What does her comment on Lethem's statement mean? It puzzled me.

JL loves Welles, so maybe he would enjoy the description.

Though I don't share others' view of Lockwood, I would actually be interested to read her, at length, on Lethem. I think that she might be better than others at following and matching certain aspects of his work - the perversity, the inconsistency, the repetitiveness, the solipsism, as well as the occasional brilliance and insight.

the pinefox, Sunday, 30 January 2022 16:30 (two years ago) link

This is apparently one of FOUR threads dedicated, at least initially, to the question of whether the TLS or the LRB is better.

It seems the question has been decided.

But what about Literary Review? Apart from the Bad Sex Award I don't think I've ever read it.

Tracer Hand, Friday, 4 February 2022 22:32 (two years ago) link

I've read it, Tracer. It's readable and easy to digest. No long, off-topic articles that don't even pretend to read the book.
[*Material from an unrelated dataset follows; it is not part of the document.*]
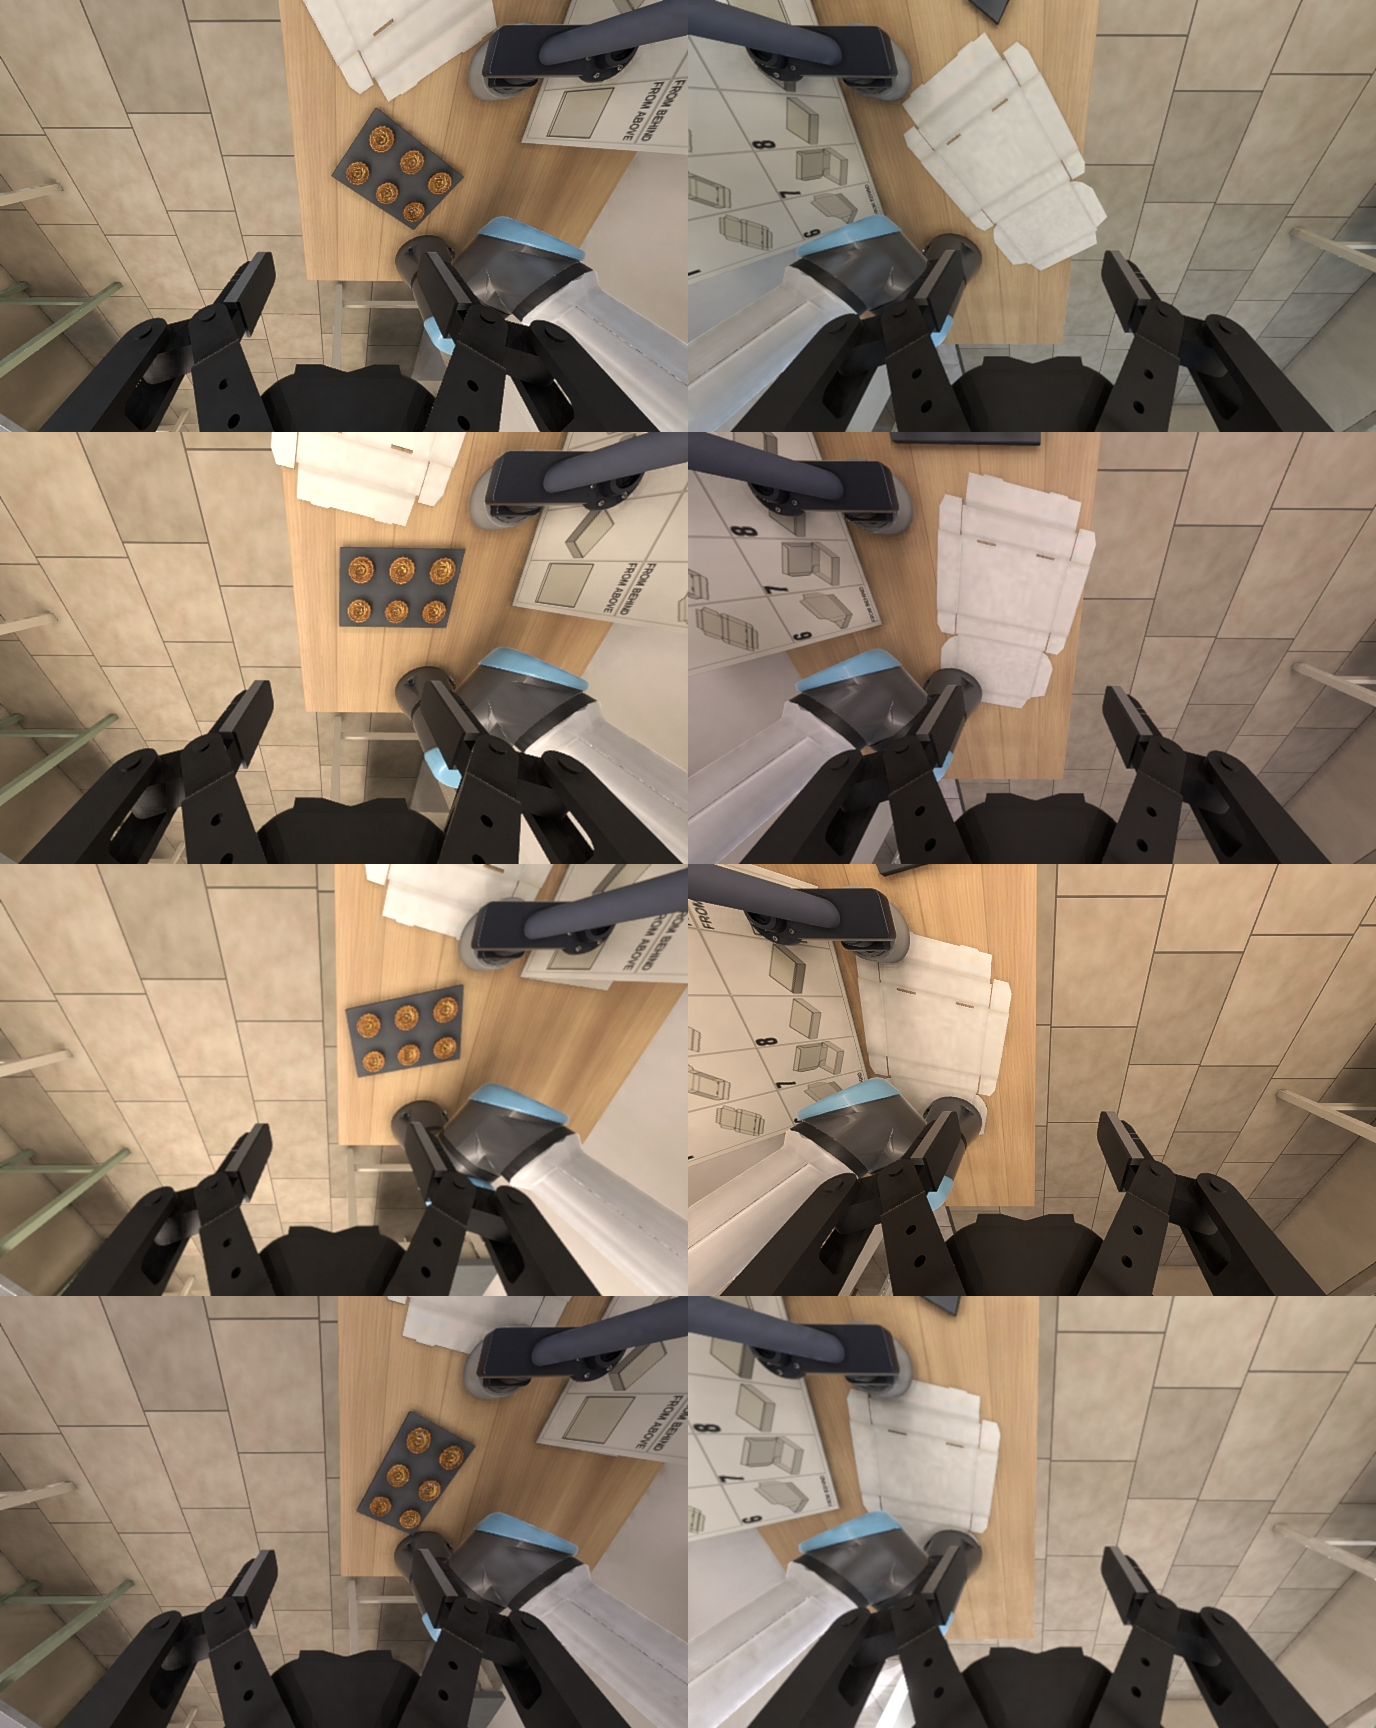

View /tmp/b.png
Whether it's better than the TLS, I'm unsure. Its production values are maybe higher (ie: glossier paper, more expensive cover illustrations). A copy is quite a good investment, if you like this kind of thing - you, or at least I, can dip into it for days or weeks.

the pinefox, Saturday, 5 February 2022 12:27 (two years ago) link

LRB 2.1.2022.

Jonathan Parry on political corruption: a historical essay with a newsworthy 'corruption now' element tacked on.

Wolfgang Streeck: actually an egregious example of LRB style. He reviews a book arguing that technocracy and populism can, surprisingly, be combined, by people like Blair and Macron. Rather than assessing these claims, he utterly ignores them and writes an essay about Angela Merkel, whom the authors had consciously *not* included in their arguments.

Macron seems to me a perfect instance of technocratic populism. Unsure whether Merkel really was.

James Lasdun on cars: this looked unappetising but it's worth persisting with: the story of the car executives does actually become quite sensational.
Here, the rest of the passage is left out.